The ridge also offered an opportunity to compare its marine biology with that on and around the liner wreck itself, added Dr Ross. “The variety of life-forms, concentration of life and the overall ecosystems may differ between the deep artificial reef of the Titanic and this newly revealed natural deep ocean reef.”

OceanGate Expeditions, set up to conduct manned submersible expeditions down to 4km, is linked with the non-profit OceanGate Foundation, which provides financial support for marine research and applied technology and has assembled a team of US and UK marine biologists, maritime archaeologists and GIS mapping experts to support studies undertaken during the expeditions.
The team is now said to be reviewing video footage and stills, analysing the environmental DNA of water samples and running computer simulations based on evidence collected on the Nargeolet/Fanning Ridge as well as the Titanic itself.
“We need to share this information with the scientific community and policy-makers to be sure these vulnerable ecosystems get the proper attention and protection they deserve,” said University of Edinburgh marine biologist Prof Murray Roberts.
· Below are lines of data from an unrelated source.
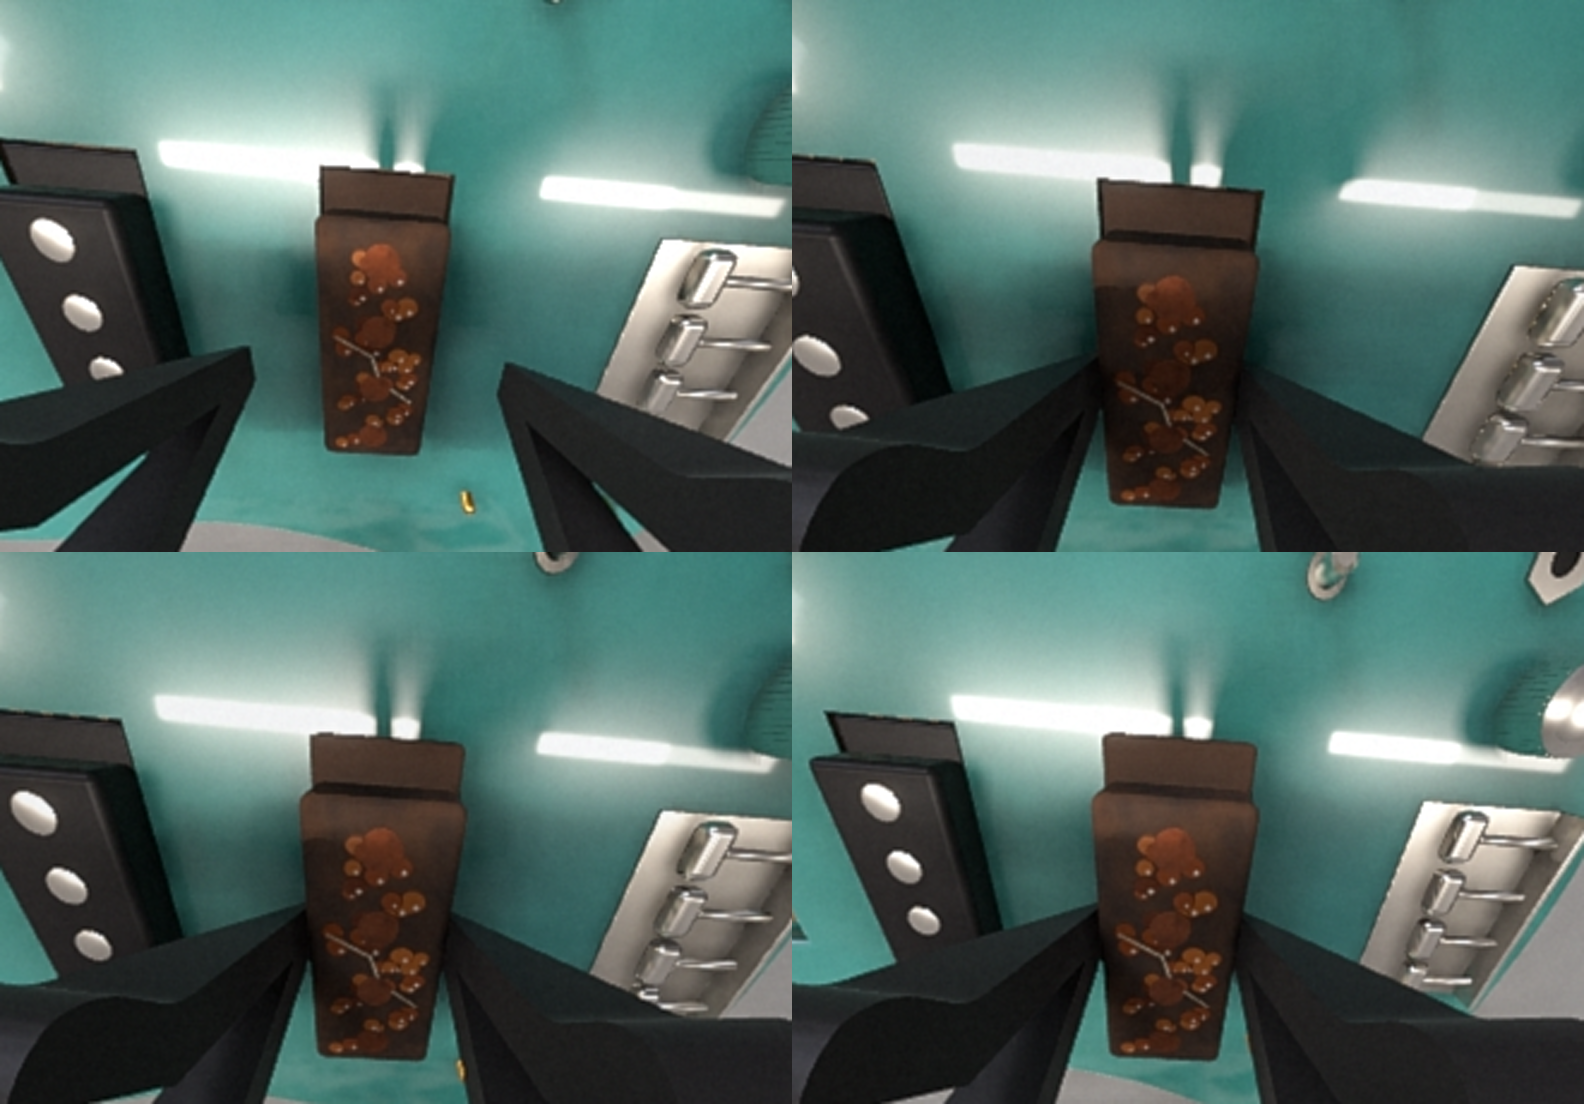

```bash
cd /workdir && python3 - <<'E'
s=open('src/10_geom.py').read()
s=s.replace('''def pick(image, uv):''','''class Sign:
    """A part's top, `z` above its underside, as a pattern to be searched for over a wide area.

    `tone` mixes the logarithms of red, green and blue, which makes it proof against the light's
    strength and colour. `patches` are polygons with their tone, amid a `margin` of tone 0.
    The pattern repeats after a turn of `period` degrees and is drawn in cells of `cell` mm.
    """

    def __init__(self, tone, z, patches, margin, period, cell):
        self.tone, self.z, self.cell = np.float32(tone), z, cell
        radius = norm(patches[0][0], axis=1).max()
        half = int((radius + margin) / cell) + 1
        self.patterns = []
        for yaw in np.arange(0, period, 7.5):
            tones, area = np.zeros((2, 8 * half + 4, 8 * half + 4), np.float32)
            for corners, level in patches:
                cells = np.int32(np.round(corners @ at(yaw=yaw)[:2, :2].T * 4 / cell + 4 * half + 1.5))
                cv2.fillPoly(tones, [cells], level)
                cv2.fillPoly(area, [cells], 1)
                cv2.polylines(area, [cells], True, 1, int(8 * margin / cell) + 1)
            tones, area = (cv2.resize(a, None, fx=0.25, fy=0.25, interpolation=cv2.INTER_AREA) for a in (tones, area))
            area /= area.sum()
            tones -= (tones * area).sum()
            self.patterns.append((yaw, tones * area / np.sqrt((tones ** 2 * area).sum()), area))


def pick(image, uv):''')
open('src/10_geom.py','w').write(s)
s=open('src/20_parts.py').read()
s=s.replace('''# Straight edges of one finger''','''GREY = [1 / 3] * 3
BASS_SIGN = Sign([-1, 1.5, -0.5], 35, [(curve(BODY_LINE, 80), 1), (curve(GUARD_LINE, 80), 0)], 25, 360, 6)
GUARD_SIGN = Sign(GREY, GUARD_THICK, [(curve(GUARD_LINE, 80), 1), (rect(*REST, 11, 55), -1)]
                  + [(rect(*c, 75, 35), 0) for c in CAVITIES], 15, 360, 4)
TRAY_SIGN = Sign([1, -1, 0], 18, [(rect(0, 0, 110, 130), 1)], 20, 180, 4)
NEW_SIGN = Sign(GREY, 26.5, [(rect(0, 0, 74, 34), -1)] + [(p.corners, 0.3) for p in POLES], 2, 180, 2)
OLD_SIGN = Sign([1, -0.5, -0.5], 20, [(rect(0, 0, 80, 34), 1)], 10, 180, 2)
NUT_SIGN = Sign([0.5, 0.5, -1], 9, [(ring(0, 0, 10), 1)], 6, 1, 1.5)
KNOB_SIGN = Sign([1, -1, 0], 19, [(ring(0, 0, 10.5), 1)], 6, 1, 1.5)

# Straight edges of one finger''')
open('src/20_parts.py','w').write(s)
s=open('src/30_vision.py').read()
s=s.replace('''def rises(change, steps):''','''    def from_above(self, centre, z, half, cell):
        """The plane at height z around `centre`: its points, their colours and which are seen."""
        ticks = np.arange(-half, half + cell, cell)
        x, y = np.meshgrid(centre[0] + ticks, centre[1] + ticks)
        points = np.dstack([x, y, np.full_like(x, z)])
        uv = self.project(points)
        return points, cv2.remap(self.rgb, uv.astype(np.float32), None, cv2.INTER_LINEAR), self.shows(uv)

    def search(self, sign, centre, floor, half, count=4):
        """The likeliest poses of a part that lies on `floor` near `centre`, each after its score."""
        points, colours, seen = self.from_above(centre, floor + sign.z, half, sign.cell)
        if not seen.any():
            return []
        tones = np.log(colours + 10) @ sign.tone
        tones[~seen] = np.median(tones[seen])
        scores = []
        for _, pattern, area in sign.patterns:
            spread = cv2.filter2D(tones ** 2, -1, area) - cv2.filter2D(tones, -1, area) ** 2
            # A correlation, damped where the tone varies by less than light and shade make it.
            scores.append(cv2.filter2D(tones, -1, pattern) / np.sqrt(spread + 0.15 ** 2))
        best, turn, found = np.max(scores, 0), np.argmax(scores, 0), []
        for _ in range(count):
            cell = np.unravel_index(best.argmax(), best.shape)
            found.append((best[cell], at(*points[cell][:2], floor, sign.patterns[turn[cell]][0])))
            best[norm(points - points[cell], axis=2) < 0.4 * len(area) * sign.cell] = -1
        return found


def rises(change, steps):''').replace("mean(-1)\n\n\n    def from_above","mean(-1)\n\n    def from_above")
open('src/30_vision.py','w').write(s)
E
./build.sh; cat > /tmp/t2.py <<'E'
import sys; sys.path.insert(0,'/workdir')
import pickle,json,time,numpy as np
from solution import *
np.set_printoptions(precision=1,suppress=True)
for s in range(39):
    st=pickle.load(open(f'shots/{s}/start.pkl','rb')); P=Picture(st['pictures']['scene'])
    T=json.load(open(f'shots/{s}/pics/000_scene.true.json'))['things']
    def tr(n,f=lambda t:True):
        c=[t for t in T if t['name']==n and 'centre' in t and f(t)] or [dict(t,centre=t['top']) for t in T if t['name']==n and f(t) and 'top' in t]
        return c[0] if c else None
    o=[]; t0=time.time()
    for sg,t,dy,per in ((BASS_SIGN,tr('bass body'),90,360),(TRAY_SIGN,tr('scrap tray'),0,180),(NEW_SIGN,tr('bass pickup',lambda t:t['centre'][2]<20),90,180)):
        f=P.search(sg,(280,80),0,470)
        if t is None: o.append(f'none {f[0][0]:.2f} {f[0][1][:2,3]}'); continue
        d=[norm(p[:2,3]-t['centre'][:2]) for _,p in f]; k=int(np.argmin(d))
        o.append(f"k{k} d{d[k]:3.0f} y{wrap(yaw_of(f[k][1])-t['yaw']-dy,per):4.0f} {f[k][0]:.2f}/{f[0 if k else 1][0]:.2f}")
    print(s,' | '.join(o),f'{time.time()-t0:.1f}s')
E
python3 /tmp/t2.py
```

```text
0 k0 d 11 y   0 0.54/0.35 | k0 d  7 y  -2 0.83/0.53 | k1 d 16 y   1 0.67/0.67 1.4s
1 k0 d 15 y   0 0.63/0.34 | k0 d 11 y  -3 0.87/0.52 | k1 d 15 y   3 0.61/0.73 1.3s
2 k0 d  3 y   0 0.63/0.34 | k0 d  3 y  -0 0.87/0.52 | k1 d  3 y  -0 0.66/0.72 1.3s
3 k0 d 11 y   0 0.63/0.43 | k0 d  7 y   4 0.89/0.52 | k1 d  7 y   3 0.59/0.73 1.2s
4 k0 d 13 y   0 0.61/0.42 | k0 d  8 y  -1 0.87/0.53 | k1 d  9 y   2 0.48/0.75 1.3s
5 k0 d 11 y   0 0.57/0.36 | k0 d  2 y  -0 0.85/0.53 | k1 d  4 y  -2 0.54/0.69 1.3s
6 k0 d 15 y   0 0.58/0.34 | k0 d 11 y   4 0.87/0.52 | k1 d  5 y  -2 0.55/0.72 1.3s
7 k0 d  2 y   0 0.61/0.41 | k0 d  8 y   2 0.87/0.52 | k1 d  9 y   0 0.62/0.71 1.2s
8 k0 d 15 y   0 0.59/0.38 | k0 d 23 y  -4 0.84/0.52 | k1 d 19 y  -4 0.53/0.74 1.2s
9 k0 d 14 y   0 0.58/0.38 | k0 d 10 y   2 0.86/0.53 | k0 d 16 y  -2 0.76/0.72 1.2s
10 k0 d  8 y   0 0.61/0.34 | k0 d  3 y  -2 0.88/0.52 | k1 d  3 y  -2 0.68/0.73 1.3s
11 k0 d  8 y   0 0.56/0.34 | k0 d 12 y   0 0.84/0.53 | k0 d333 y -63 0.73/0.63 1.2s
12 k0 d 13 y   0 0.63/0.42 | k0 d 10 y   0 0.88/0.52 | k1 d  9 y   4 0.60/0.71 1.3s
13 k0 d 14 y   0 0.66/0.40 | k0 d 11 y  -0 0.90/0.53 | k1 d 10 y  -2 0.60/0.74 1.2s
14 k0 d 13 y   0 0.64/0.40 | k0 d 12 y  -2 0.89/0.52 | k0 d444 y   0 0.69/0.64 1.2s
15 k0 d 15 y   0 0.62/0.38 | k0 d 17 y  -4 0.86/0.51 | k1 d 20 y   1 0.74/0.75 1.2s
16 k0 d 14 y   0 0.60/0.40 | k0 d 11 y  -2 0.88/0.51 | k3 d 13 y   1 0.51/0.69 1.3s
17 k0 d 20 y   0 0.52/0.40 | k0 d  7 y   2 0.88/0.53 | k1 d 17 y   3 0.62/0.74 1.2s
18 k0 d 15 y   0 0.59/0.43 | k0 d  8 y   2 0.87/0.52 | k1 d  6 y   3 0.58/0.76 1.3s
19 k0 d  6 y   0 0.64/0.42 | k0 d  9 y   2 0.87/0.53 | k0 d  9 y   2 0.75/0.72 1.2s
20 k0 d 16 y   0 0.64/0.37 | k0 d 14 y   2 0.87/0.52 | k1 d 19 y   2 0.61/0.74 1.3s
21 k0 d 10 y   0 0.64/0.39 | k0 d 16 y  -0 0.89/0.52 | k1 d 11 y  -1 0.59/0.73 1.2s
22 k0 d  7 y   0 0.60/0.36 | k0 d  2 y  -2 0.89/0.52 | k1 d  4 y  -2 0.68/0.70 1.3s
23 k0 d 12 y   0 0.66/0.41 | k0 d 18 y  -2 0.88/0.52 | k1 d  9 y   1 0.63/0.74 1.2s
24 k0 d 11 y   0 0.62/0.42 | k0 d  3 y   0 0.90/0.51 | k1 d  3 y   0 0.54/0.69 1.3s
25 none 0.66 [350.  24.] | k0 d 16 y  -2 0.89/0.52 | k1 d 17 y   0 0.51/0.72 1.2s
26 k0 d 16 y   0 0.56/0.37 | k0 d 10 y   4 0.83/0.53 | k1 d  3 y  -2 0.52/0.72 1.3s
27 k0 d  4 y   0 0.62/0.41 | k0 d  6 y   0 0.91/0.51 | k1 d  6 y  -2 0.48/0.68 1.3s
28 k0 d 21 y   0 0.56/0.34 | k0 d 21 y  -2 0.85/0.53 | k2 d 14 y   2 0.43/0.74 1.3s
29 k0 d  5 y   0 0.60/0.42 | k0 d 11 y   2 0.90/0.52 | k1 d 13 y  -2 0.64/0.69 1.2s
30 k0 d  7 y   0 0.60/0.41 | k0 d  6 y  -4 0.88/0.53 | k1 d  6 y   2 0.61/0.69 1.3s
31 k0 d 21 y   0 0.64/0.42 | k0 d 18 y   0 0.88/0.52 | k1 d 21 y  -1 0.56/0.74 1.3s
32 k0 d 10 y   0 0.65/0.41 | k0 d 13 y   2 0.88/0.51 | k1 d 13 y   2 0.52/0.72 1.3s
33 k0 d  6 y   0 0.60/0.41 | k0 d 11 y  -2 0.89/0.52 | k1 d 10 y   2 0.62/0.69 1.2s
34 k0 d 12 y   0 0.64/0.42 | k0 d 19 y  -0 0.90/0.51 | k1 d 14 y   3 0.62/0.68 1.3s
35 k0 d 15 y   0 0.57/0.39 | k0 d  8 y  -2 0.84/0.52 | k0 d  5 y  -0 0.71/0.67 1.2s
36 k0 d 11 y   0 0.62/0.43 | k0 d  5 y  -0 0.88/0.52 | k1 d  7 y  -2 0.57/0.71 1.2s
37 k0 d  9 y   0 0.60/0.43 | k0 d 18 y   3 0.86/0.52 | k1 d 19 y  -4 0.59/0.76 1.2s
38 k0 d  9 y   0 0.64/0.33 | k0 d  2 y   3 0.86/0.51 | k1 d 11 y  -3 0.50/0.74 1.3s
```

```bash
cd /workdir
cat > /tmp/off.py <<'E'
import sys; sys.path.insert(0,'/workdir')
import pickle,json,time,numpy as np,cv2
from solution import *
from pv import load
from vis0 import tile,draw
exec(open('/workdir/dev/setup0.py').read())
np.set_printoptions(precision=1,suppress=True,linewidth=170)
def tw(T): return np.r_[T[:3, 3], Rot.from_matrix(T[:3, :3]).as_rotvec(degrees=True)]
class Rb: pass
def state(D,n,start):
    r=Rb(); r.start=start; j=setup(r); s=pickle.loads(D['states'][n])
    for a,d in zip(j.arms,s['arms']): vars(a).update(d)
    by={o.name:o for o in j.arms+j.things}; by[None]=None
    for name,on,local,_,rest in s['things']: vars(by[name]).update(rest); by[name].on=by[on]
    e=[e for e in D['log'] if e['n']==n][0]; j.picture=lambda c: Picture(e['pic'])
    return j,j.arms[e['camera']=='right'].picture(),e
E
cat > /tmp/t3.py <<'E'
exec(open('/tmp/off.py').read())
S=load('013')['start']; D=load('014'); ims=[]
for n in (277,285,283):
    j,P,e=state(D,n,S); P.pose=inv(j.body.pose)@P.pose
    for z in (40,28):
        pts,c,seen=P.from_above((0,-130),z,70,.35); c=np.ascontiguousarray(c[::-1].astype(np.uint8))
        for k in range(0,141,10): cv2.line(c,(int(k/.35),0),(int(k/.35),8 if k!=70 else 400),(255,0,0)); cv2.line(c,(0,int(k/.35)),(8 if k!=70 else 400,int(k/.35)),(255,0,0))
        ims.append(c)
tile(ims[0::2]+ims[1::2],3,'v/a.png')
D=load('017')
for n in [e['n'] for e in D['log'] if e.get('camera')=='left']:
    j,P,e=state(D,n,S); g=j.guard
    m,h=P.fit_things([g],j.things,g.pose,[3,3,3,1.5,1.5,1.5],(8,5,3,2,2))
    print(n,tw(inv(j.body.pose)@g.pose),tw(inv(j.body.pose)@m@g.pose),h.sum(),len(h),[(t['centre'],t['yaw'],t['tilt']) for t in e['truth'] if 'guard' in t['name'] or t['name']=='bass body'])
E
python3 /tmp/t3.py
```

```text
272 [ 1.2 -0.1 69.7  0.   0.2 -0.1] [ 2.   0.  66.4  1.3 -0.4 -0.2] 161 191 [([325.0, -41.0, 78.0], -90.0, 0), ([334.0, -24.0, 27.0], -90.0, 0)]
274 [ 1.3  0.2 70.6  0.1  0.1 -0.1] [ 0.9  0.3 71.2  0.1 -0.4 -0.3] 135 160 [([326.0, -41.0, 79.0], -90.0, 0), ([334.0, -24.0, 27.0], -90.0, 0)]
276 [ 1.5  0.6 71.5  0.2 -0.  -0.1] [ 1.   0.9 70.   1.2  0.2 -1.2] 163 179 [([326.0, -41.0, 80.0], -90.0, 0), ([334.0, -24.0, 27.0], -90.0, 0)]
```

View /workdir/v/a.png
The findings are also intended to feed into the iAtlantic research programme.

On a YouTube video showing footage of the ridge captured from Titan, Prof Roberts says the life-forms proliferating in the muddy sediment feed on particles of marine “snow” – and illustrates the advantages to a scientist of direct observation from a submersible.
“I noticed two colour varieties of the corals I work on growing really closely, so I leaned in closer and saw that the two coloured branches were fusing together,” he says. “I don’t think I would have spotted that from an ROV unless I had been really, really attentive to that TV screen.”
OceanGate Expeditions, which is based in Nassau in the Bahamas, is inviting aspiring Mission Specialists to contact it about qualifications and availability on its planned Titanic dives in May/June 2023.